Home Theatre Pc Software And Operating Systems (Part 1) - Windows Media Center

6/26/2012 11:30:10 AM

Ian Jackson compares and contrasts the three main HTPC applications available

The Home Theatre PC (HTPC) has become an increasingly prevalent addition to our homes. Gone are the days when only the geekiest of enthusiasts had a PC providing their multimedia needs, instead these extremely useful computers now sit underneath most serious movie and music fan's televisions. Nevertheless, normal desktop operating systems simply aren't designed to be accessed from the other side of the room - menus are too small, fonts are difficult to read and using a keyboard and mouse as a sofa controller is cumbersome and inaccurate.

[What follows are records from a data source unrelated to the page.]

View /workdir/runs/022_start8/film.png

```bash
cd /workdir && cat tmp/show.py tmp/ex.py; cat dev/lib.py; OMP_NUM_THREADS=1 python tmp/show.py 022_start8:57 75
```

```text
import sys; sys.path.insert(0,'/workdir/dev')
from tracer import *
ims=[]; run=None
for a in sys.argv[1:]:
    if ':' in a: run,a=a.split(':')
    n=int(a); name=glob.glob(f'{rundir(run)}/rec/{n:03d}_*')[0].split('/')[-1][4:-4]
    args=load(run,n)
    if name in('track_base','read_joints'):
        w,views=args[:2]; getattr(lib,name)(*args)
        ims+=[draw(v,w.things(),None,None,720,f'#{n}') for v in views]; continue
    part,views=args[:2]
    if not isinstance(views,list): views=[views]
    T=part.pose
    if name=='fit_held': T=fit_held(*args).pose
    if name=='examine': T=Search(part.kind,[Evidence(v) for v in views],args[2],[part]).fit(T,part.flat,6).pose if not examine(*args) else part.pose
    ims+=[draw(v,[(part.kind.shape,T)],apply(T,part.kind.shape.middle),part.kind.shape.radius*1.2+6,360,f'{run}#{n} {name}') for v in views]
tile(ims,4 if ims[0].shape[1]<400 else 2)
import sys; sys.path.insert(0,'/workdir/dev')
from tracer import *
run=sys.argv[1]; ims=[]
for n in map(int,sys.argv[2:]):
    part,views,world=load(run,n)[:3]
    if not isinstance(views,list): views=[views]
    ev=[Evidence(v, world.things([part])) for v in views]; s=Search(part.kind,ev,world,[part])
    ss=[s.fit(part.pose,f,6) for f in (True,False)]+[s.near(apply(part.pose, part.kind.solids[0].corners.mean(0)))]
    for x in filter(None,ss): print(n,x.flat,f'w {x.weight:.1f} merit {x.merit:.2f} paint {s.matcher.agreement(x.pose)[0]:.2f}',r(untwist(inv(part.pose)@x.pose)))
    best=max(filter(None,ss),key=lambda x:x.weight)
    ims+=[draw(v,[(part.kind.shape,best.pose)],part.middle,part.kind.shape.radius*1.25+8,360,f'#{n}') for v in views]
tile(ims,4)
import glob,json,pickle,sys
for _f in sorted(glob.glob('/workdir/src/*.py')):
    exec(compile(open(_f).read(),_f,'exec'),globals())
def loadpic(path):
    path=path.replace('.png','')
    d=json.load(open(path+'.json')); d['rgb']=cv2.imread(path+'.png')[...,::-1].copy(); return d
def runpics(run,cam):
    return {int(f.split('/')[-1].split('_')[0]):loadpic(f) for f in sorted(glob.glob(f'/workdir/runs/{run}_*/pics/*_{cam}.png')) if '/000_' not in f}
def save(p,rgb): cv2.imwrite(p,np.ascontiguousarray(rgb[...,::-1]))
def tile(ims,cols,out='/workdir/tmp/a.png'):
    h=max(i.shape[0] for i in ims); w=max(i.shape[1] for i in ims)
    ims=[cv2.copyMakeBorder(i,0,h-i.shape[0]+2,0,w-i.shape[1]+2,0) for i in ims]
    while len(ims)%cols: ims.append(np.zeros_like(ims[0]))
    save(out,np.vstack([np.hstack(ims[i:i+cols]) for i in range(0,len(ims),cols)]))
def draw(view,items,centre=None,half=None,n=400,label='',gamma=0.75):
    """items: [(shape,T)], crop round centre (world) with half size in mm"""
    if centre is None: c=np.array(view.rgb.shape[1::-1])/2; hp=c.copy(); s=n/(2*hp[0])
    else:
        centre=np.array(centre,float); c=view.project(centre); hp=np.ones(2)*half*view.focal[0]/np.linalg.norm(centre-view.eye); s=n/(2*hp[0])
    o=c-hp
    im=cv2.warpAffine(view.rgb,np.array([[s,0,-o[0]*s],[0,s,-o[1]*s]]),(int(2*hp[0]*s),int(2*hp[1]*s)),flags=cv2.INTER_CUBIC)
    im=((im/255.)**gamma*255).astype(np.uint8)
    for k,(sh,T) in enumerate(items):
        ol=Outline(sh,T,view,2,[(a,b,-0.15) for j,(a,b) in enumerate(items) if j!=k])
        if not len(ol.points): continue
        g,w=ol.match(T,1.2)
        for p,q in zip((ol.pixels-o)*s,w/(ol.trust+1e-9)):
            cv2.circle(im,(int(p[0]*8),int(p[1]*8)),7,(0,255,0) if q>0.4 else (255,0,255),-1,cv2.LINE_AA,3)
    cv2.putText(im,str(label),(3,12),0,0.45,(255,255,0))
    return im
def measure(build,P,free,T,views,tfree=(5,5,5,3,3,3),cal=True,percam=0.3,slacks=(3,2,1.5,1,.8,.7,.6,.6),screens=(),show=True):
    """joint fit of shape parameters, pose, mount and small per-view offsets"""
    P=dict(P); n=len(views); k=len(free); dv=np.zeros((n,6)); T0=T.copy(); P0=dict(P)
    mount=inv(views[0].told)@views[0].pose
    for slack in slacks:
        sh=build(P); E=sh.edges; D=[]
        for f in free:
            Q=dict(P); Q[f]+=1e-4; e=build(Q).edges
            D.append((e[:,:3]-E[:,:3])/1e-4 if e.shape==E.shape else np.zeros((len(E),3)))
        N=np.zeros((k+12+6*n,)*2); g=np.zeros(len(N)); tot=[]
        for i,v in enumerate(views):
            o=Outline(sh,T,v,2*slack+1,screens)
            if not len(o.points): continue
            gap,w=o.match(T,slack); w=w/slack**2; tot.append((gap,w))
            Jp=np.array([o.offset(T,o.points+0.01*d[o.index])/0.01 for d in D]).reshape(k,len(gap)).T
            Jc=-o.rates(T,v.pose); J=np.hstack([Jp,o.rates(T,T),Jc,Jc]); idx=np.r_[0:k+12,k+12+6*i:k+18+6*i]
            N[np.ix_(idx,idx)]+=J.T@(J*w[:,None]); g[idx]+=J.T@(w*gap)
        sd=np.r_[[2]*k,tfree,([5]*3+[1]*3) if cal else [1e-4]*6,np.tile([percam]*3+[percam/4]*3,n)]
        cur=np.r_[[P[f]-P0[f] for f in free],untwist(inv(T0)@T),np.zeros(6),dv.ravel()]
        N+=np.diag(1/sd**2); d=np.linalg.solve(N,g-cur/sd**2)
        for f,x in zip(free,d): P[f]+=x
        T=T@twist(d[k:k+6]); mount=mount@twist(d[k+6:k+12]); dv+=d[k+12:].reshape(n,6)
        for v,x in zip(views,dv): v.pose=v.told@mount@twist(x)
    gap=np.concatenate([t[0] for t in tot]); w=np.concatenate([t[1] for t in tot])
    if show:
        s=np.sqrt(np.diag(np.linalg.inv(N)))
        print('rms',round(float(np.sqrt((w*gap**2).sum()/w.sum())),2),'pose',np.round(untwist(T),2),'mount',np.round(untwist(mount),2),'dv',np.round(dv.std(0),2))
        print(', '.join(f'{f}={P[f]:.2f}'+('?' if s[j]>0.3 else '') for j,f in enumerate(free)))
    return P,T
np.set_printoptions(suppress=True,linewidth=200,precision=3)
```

Description: The Home Theatre PC (HTPC)

Fortunately there are now a number of dedicated HTPC applications that are designed to sit on top of your normal operating system, providing an experience that's just as easy to use from the comfort of your sofa as a conventional set top box or disk player. Today we will be looking at the three most popular applications, discussing their pros and cons and teaching you how to use their most commonly accessed features.

Windows Media Center

Description: Windows Media Center

Windows Media Center is an application that's built into Windows XP MCE, certain versions of Windows Vista and all versions of Windows 7 - apart from the practically invisible Starter edition. It's worth noting, though, that if you are using either of the older operating systems, the interface is a little different to the version we will be discussing today. Obviously the first major pro of WMC is that it's 'free' - in that, once you have purchased the ubiquitous Windows 7, licence no further expenditure is required. This fact alone makes it one of the most widely used HTPC interfaces around, also virtually guaranteeing peripheral support for any media remote or keyboard you end up purchasing.

Although it's the choice many enthusiasts love to hate, a properly setup WMC HTPC is also a capable, feature-rich choice that has some unique advantages compared to other open source offerings.

Windows Media Center is easy to use for the most part, and unlike some of its competitors, you can add content and perform the initial setup stages all from the comfort of your armchair. Adding content is a simple process and you can either wait for files to be added to the library in real time, or let it add files in the background as you continue to use the application. One of the key features of Windows Media Center is its ability to integrate seamlessly with the majority of TV tuners on the market, allowing you to use your PC as a Freeview digital video recorder. It even supports multiple tuners, so if you have more than one card (or a single card with multiple tuners) you can watch one channel while you record another.

Description: the Xbox 360 games console

the Xbox 360 games console

Another great feature of Windows Media Center is its ability to use extenders. These essentially work a little bit like a remote desktop client - everything you can do on your desktop you can also do in another room by hooking up a media centre extender. There used to be a number of standalone extenders on the market, but the only one still supported and available to buy is the Xbox 360 games console. Although older versions of Microsoft's ubiquitous games console are far too noisy to use for acceptable media playback, the latest versions are both efficient and discrete.